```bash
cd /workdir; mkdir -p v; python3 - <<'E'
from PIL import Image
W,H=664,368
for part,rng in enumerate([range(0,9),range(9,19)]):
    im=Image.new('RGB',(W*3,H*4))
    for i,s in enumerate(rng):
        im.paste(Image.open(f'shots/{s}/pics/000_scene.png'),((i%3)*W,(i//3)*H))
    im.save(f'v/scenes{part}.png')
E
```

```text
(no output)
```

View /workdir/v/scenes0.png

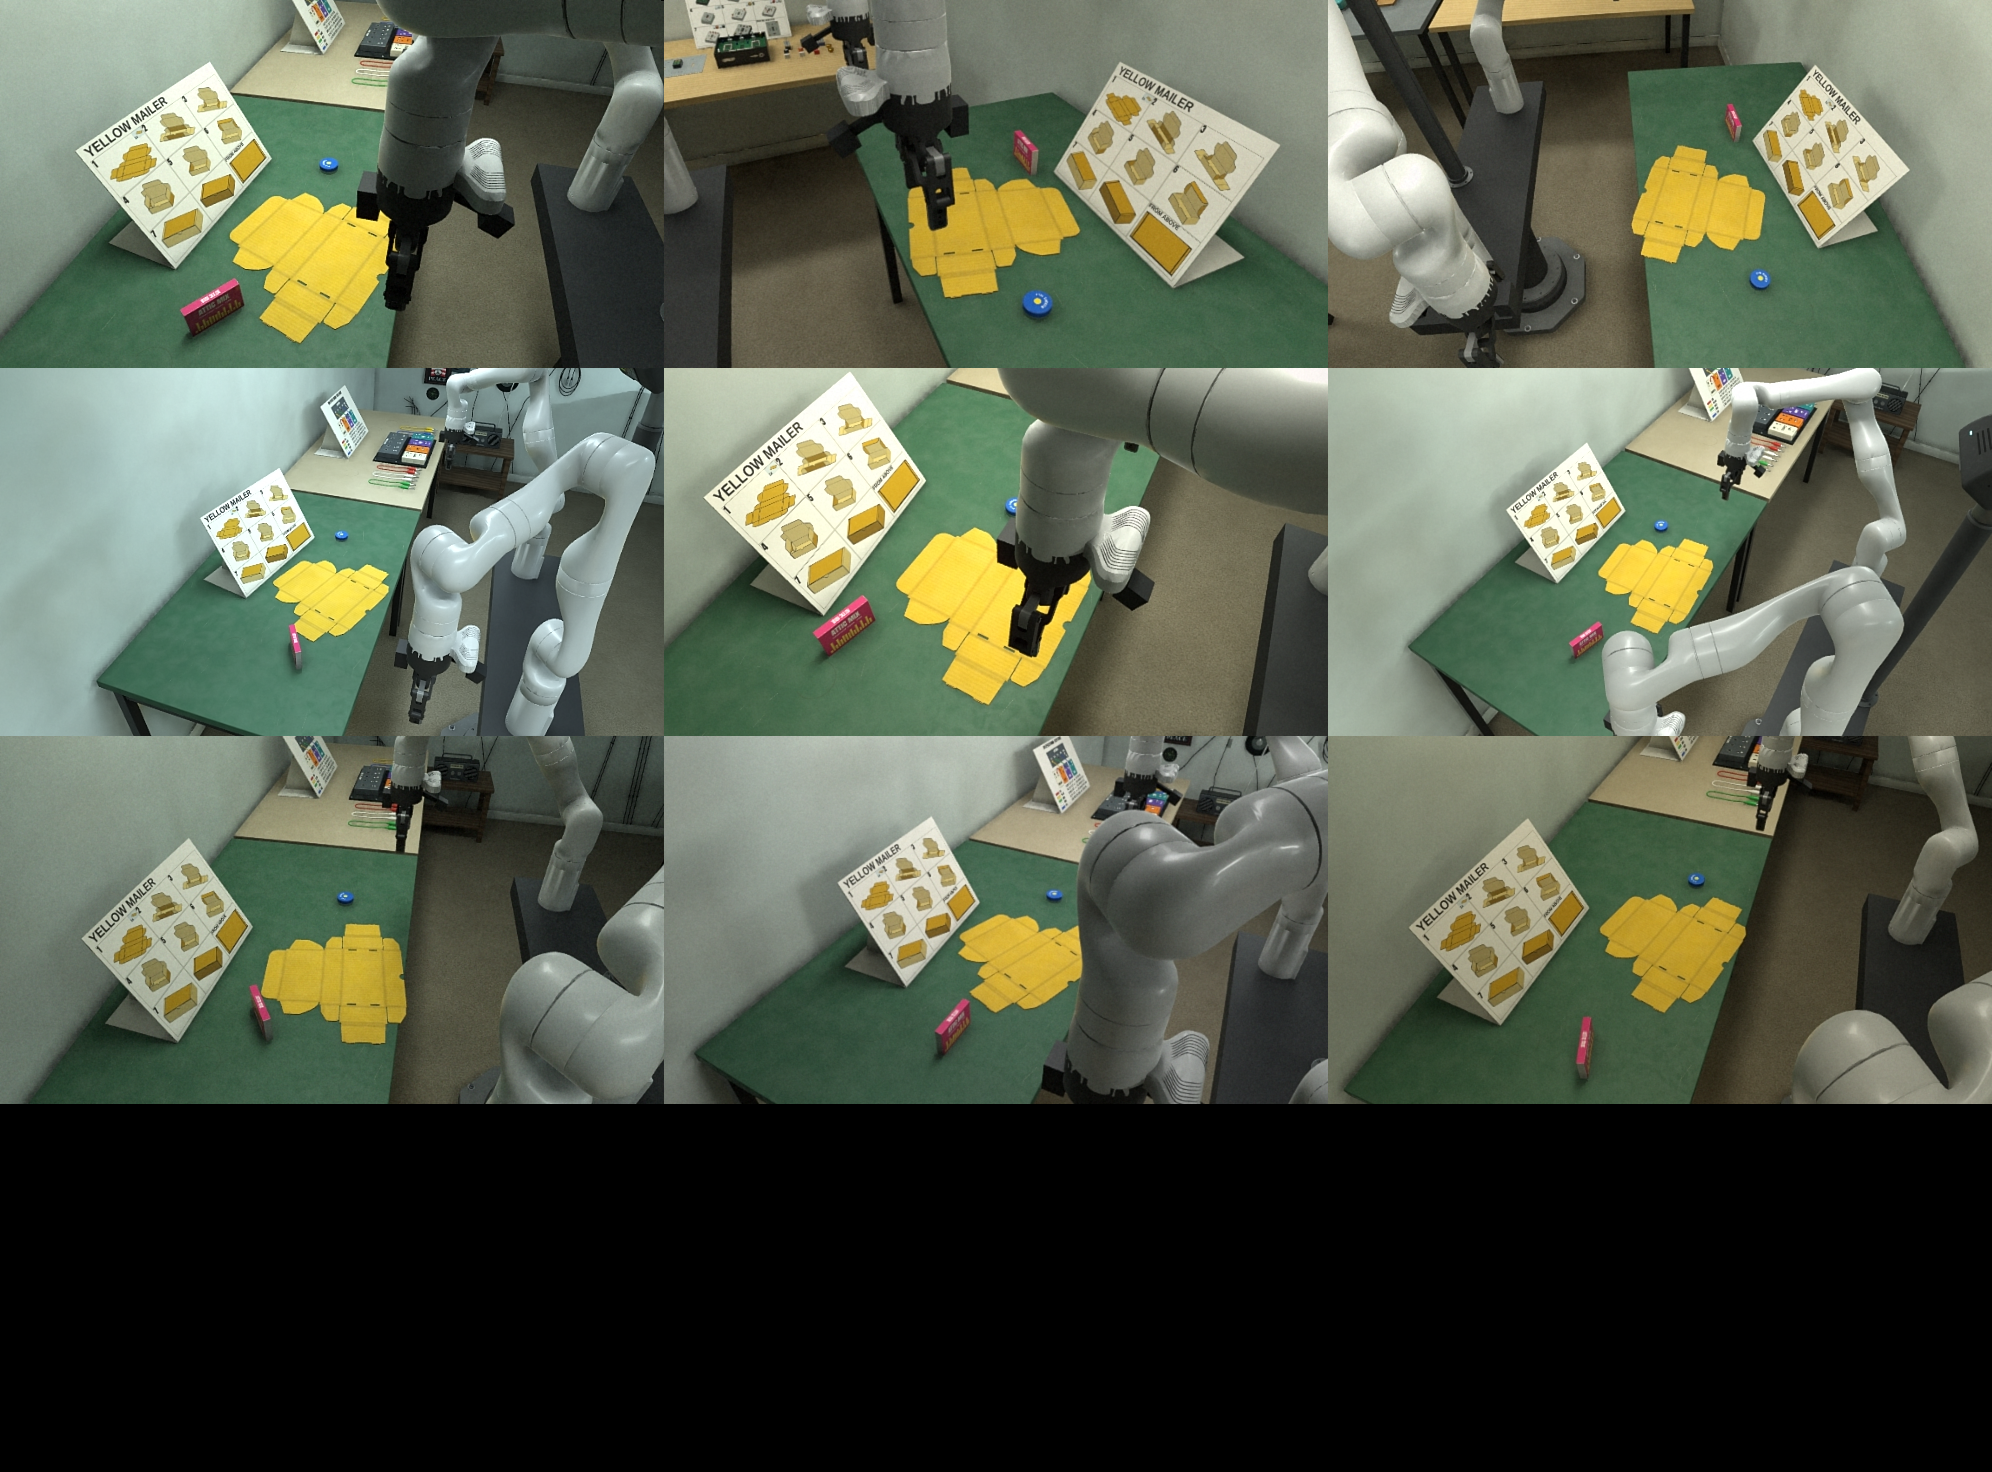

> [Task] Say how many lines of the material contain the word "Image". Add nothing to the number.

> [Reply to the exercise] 3